En ce qui concerne le montant de la créance non sérieusement contestable :
14. Il résulte de ce qui précède que M. et Mme A… B… justifient d’une créance non sérieusement contestable d’un montant total de 152 398,18 euros. Il résulte cependant de l’instruction que la société Relyens mutual insurance a réglé à M. et Mme A… B… la somme totale de 164 533,92 euros par deux virements bancaires en compte CARPA, supérieure à cette créance incluant les intérêts et les intérêts majorés.
15. La créance résiduelle d’un montant de 51 527,44 euros dont se prévalent M. et Mme A… B… n’apparait pas dans le présent litige comme non sérieusement contestable. Il n’y a donc pas lieu de faire droit à la demande de provision.
Sur les frais liés au litige :
16. Il y a lieu, dans les circonstances de l’espèce, de laisser à chacune des parties la charge des frais exposés et non compris dans les dépens.
D É C I D E :
Article 1er : La requête de M. et Mme A… B… est rejetée.

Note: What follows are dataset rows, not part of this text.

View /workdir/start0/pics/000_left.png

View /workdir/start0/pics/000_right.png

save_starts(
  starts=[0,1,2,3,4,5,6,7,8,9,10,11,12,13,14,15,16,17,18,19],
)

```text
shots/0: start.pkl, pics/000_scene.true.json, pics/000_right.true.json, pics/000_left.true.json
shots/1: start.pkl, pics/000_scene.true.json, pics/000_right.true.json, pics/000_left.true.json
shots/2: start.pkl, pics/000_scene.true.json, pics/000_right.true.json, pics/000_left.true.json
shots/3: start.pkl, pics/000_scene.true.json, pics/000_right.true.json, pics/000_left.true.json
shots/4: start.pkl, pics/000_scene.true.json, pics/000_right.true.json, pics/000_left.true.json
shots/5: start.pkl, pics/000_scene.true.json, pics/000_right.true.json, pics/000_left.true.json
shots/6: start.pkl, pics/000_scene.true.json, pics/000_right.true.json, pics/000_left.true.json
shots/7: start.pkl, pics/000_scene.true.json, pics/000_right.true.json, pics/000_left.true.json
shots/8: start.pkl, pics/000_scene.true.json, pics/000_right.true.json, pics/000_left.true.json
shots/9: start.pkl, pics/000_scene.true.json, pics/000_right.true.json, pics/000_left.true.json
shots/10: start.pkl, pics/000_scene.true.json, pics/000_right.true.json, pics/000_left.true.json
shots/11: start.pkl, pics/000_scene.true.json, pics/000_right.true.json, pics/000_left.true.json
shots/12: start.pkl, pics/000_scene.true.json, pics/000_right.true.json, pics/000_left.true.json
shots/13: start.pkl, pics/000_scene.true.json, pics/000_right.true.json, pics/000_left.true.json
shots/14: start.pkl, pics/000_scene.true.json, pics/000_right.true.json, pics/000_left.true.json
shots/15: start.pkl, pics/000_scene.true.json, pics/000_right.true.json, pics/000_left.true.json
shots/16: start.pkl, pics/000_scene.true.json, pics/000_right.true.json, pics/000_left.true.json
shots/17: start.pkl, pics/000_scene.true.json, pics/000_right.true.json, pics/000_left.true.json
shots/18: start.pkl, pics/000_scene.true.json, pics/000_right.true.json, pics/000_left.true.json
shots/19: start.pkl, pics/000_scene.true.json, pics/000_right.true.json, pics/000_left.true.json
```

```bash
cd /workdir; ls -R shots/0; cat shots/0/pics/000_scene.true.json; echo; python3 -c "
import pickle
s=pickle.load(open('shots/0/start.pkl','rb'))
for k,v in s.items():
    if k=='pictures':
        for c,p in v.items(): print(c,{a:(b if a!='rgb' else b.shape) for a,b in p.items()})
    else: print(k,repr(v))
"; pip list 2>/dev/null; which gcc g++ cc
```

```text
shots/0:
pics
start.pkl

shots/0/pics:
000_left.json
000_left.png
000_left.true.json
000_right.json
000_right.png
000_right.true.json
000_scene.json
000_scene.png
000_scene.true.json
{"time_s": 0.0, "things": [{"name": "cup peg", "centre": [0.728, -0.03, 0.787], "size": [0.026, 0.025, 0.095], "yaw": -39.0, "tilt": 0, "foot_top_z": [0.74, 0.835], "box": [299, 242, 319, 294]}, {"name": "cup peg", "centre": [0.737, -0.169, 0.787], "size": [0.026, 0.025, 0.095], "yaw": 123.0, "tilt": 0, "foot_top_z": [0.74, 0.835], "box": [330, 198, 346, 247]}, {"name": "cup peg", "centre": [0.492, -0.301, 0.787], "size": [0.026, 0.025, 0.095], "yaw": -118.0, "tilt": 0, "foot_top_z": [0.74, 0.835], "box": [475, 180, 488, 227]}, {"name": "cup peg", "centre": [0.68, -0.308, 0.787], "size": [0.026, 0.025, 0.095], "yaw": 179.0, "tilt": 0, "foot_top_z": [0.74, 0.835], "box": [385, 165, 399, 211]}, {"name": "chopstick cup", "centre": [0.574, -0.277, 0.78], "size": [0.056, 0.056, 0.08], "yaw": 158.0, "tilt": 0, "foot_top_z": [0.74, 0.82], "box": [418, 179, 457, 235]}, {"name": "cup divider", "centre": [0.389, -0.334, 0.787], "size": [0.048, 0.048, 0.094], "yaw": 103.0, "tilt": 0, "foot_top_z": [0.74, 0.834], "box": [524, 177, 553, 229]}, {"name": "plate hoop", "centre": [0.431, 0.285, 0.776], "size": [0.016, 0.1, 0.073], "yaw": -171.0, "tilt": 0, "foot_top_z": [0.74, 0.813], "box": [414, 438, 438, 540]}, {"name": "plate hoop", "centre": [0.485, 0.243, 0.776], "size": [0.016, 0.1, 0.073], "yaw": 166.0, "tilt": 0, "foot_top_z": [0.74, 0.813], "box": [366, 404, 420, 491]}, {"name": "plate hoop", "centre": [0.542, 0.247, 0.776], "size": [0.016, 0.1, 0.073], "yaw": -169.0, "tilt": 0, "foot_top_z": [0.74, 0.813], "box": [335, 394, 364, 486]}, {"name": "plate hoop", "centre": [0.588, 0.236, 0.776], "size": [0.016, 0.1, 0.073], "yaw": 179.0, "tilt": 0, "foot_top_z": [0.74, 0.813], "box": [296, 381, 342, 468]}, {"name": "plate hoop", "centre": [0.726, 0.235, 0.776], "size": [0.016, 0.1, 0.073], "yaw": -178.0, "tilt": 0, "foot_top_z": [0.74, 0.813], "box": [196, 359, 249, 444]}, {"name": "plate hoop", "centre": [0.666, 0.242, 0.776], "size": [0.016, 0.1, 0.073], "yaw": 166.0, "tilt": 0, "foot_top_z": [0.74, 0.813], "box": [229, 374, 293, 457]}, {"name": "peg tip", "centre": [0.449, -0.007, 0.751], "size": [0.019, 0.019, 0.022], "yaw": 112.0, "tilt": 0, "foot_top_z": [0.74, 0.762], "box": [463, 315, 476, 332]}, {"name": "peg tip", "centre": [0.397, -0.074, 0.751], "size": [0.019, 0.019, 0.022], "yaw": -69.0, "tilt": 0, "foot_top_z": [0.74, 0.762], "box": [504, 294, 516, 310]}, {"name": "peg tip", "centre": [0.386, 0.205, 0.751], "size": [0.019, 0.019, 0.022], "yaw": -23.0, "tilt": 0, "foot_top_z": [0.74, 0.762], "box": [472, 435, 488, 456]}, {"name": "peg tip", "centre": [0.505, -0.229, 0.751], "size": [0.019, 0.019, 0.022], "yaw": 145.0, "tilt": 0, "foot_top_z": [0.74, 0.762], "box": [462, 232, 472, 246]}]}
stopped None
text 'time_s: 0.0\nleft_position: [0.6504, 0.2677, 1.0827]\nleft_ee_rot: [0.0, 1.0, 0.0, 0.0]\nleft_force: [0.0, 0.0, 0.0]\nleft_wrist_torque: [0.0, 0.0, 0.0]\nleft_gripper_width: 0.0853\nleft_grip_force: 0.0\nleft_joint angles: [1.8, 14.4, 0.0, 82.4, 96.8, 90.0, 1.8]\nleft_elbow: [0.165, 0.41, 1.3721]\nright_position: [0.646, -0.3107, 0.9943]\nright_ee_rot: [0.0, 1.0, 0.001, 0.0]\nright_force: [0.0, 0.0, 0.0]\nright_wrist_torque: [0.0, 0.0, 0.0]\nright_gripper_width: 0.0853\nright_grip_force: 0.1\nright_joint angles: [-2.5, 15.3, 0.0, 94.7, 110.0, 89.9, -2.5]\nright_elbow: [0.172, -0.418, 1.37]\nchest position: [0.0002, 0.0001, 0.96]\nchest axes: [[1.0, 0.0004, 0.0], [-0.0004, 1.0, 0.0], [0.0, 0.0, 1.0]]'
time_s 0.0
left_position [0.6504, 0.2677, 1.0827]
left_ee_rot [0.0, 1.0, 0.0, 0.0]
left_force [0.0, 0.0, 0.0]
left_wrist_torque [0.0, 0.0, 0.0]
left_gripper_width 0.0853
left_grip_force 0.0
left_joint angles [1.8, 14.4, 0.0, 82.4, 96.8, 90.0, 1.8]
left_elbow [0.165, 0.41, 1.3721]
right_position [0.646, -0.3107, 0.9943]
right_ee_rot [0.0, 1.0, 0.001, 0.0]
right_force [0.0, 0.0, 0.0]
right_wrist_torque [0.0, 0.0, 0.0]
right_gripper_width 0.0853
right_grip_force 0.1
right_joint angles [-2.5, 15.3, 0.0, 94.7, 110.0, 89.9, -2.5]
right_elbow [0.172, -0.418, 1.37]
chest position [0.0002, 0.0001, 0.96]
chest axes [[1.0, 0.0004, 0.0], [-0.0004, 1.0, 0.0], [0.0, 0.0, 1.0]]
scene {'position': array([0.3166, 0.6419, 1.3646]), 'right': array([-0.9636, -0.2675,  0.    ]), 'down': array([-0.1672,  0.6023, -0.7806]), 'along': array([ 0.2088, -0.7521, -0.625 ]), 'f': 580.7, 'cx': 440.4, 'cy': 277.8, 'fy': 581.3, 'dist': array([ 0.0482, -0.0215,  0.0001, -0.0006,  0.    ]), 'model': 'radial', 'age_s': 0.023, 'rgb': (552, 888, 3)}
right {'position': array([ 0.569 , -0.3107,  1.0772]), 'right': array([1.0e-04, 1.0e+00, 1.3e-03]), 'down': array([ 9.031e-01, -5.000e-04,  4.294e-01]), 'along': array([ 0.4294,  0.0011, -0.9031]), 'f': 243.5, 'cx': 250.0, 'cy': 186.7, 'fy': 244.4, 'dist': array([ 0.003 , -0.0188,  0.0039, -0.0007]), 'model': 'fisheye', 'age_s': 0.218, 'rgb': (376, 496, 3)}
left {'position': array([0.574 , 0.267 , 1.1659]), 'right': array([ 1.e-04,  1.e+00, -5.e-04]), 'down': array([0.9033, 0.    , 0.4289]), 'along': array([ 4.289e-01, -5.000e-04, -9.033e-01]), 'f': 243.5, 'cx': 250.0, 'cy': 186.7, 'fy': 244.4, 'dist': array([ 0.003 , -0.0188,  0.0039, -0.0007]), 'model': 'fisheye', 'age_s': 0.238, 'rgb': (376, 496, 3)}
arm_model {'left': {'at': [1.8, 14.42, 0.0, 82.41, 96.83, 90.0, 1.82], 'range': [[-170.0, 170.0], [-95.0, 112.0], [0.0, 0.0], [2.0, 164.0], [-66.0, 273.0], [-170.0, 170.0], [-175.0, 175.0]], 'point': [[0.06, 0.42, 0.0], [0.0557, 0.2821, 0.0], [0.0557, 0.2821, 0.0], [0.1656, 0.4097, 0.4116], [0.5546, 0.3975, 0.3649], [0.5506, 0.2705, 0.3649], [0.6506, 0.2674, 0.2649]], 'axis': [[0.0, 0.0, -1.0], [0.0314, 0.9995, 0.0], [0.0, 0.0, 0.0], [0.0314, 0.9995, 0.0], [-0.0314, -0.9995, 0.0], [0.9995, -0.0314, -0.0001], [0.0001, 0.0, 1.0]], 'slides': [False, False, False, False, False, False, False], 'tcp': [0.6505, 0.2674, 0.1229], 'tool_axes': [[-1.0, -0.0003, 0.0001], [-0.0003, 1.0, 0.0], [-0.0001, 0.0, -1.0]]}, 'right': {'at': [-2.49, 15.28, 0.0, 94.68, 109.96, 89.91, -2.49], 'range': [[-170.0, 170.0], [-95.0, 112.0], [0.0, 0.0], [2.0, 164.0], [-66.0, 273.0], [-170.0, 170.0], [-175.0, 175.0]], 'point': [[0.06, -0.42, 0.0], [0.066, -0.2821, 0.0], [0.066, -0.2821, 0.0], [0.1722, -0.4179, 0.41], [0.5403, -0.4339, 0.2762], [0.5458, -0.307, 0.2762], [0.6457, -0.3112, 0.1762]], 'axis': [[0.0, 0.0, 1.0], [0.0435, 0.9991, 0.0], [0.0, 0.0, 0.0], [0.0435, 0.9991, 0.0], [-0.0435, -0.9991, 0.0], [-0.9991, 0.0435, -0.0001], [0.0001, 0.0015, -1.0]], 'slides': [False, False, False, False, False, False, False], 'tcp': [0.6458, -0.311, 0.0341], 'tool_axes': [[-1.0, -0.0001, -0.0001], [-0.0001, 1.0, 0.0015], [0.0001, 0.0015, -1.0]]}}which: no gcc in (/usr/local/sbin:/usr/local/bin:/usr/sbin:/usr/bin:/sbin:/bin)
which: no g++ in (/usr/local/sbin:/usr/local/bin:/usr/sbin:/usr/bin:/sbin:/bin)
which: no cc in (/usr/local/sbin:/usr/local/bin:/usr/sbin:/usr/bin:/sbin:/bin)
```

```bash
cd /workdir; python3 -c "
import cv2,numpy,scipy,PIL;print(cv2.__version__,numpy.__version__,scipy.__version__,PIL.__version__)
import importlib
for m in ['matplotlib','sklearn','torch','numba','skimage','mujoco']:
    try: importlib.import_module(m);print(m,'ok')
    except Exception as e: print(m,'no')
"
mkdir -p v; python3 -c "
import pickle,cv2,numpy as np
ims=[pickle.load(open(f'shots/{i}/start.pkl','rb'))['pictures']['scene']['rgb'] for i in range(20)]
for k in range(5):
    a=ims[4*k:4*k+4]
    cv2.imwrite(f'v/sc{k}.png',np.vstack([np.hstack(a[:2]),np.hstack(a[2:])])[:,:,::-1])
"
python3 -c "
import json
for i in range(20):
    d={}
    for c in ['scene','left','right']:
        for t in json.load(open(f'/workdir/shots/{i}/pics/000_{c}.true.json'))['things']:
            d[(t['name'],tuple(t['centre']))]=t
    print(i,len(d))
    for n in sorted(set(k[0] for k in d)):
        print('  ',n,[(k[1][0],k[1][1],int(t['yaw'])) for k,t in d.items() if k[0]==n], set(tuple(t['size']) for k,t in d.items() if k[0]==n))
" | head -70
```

Article 2 : Les conclusions présentées par la société Relyens mutual insurance et le centre hospitalier de Briançon sur le fondement de l’article L. 761-1 du code de justice administrative sont rejetées.
Article 3 : Le présent arrêt sera notifié à M. et Mme G… et D… A… B…, à la société Relyens Mutual Insurance et au centre hospitalier de Briançon.
Délibéré après l’audience du 27 novembre 2025, à laquelle siégeaient :
- Mme Cécile Fedi, présidente de chambre,
- Mme Lison Rigaud, présidente assesseure,
- M. Jérôme Mahmouti, premier conseiller.
Rendu public par mise à disposition au greffe le 12 décembre 2025.